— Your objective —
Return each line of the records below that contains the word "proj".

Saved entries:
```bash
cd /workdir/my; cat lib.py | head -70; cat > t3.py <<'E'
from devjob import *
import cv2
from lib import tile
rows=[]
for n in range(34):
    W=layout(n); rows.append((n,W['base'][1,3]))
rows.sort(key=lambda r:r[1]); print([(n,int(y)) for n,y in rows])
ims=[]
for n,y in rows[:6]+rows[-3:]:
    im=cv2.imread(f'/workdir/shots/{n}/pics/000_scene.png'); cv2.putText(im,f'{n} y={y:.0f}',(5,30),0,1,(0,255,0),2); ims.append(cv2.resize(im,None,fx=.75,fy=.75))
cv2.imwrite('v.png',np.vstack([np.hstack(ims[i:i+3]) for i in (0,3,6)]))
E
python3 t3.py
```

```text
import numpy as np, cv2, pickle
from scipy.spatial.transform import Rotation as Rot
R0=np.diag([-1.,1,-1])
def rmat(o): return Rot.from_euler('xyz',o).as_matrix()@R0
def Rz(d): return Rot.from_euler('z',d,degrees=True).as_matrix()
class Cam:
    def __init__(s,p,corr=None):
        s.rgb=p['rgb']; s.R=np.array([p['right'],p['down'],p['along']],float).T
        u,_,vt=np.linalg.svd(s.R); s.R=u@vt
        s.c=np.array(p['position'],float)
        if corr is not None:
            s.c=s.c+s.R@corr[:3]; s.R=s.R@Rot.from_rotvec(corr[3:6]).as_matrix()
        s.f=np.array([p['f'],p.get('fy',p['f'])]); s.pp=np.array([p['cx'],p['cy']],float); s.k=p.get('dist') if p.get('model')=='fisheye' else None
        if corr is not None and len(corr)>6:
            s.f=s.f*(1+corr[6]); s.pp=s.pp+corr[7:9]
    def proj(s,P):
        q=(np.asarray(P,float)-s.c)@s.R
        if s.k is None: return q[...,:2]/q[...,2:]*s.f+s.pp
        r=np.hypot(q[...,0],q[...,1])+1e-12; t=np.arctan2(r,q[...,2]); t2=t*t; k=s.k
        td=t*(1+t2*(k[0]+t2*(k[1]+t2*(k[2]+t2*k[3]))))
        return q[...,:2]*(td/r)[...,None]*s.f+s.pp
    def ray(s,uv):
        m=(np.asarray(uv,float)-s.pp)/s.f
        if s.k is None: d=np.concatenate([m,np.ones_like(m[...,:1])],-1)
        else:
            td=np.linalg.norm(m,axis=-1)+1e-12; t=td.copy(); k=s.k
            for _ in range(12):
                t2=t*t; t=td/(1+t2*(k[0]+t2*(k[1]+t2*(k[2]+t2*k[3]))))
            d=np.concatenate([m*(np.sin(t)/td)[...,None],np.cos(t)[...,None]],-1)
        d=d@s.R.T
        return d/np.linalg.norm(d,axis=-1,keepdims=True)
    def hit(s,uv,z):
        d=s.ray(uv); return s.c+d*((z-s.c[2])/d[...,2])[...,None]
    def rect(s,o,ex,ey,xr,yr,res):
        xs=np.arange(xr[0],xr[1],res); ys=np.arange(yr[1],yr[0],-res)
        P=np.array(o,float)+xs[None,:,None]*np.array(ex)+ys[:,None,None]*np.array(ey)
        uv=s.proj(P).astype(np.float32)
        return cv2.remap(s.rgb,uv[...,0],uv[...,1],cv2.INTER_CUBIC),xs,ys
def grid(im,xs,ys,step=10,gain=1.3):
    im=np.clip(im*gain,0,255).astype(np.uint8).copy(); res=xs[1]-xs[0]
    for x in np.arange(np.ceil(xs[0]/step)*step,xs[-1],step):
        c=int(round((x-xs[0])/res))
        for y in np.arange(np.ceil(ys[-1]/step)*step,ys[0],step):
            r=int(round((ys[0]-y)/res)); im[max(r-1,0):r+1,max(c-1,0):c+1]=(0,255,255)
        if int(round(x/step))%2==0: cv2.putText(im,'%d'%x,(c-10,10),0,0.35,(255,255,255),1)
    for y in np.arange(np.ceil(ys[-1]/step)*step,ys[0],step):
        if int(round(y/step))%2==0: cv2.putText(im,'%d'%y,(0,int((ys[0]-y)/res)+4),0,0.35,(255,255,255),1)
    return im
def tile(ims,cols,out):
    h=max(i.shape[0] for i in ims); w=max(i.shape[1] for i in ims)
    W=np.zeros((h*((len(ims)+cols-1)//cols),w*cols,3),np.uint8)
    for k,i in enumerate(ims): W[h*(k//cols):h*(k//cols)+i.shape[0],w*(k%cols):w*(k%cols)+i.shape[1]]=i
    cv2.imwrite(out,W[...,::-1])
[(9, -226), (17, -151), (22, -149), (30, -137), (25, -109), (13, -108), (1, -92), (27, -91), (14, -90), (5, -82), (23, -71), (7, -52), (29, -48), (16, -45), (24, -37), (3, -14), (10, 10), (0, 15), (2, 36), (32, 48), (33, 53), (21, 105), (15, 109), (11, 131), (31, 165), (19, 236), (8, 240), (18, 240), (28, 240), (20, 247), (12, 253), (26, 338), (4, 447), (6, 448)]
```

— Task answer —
    def proj(s,P):
        uv=s.proj(P).astype(np.float32)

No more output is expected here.